Tomato sandwiches

My husband is from West Virginia and he says he never heard of anyone eating plain tomato sandwiches until he moved South.

I find that astonishing.

I come from a place where people argue about the correct condiment for a tomato sandwich. Duke’s mayonnaise or Hellmann’s? Or are you a complete heathen and use Miracle Whip? Is pepper too much of an addition?

For those not from around here, Miracle Whip is “salad dressing,” which is mayonnaise with added sugar. Southern cooks are infamous for adding a pinch of sugar to just about everything and this is a commercial variation on that theme. I loved it when I was a child but lost my taste for it 20 or 30 years ago.

Some friends and I had a conversation about tomato sandwiches, recently. I was amused to hear the voices from the Midwest and Northeast talking about tomato sandwiches with bacon, smoked turkey, cheese or other plants like mushrooms, avocados or onions.

No.

Just, no.

That is not a tomato sandwich.
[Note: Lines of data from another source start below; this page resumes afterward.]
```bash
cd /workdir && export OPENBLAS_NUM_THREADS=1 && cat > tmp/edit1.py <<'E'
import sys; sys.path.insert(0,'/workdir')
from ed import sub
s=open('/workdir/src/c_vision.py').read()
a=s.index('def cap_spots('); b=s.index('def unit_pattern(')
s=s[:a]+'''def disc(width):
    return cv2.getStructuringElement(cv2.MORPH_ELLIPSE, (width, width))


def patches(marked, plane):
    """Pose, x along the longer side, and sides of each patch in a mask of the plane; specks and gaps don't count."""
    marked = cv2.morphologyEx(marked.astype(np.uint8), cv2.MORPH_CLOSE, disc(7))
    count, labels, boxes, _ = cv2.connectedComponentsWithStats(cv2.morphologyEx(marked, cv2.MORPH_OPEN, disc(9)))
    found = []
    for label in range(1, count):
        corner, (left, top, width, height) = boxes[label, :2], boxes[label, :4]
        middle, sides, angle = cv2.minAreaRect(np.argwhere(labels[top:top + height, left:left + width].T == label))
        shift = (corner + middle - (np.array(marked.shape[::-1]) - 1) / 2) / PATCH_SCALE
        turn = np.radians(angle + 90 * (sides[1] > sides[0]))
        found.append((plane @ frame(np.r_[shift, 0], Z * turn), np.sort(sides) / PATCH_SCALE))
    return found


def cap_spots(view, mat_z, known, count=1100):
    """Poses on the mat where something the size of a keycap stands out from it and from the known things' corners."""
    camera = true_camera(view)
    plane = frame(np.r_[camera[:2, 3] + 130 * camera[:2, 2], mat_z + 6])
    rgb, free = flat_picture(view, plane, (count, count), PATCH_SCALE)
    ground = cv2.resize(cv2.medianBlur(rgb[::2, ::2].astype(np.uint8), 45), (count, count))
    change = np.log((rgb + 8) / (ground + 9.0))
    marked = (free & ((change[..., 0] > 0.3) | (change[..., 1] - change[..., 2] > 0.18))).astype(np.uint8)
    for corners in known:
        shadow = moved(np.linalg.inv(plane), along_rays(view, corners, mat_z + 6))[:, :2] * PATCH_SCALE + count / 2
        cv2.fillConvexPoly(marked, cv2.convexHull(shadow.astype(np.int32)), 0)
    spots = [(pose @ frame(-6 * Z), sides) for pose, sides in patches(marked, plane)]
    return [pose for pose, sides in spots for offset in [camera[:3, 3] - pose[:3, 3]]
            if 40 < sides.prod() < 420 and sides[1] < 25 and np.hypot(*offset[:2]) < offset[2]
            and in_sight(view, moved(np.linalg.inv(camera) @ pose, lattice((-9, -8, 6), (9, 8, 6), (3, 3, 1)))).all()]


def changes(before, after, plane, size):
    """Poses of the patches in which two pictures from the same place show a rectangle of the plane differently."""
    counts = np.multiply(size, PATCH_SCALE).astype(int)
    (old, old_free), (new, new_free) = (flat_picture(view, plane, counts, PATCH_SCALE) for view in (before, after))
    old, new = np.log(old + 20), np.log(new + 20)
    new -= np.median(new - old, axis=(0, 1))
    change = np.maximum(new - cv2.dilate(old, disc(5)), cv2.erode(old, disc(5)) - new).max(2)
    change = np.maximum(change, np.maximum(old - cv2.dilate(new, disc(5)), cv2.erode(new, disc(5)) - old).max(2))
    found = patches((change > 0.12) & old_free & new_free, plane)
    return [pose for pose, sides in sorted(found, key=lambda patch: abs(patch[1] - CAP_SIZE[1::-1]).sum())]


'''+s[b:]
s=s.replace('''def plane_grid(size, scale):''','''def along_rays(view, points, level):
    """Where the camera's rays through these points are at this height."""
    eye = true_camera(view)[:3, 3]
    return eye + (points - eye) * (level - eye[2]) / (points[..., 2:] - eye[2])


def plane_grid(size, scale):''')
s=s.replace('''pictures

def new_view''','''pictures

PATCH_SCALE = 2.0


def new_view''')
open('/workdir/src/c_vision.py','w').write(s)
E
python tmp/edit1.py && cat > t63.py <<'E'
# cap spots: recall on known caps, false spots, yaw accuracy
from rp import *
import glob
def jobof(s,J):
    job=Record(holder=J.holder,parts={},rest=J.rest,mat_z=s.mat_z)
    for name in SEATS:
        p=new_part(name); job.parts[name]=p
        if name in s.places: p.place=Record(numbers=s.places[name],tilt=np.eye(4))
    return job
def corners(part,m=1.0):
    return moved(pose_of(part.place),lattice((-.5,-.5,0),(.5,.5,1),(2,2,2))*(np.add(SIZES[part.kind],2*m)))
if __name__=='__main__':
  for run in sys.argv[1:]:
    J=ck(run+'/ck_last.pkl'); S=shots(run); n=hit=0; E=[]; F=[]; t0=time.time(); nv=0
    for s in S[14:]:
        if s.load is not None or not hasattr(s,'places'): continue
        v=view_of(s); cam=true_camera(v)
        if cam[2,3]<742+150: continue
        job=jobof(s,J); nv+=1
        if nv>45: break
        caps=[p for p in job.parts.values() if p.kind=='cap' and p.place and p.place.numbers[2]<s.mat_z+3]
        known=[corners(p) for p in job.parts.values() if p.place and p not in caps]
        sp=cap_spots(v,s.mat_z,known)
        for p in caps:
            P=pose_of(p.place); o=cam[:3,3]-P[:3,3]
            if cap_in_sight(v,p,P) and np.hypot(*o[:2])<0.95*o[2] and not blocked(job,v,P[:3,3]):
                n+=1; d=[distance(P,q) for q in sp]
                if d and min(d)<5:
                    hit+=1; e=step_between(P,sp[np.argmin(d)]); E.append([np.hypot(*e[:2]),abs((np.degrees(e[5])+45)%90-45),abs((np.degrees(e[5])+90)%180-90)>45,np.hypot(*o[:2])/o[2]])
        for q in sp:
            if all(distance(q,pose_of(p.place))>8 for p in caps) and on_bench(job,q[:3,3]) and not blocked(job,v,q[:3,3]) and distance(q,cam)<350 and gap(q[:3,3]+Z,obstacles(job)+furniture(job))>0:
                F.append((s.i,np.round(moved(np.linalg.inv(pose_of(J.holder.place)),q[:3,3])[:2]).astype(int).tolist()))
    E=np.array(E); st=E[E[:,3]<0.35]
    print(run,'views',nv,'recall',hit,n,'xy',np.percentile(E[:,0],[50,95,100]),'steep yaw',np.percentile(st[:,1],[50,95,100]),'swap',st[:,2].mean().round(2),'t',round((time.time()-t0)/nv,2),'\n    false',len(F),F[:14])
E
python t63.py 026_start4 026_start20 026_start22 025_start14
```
That is a turkey sandwich with tomato. Or a BLT. Or a vegetable sandwich. Or a cheese and tomato sandwich. All delicious and delightful. But, NOT a tomato sandwich.

I acknowledge that to purists, the occasional sprouts and celery salt I enjoy are pushing the envelope. So is mayo made with basil infused olive oil. While they are very tasty, they are treading the razor’s edge where a tomato sandwich becomes Something Else.

If you are from some other part of the world, pick (from a garden, not a grocery bin) a tomato that slices like this:

DSC03089

A small one that requires several slices to cover the bread is fine, but this is a perfect sandwich tomato, minus the center cut I just ate.

Your bread may be toasted or not, mayo on one or both sides, salt and pepper are optional. You will need to stand over the sink to eat it because the tomato juice will drip from a truly ripe fruit.

THAT is the flavor of a Southern summer.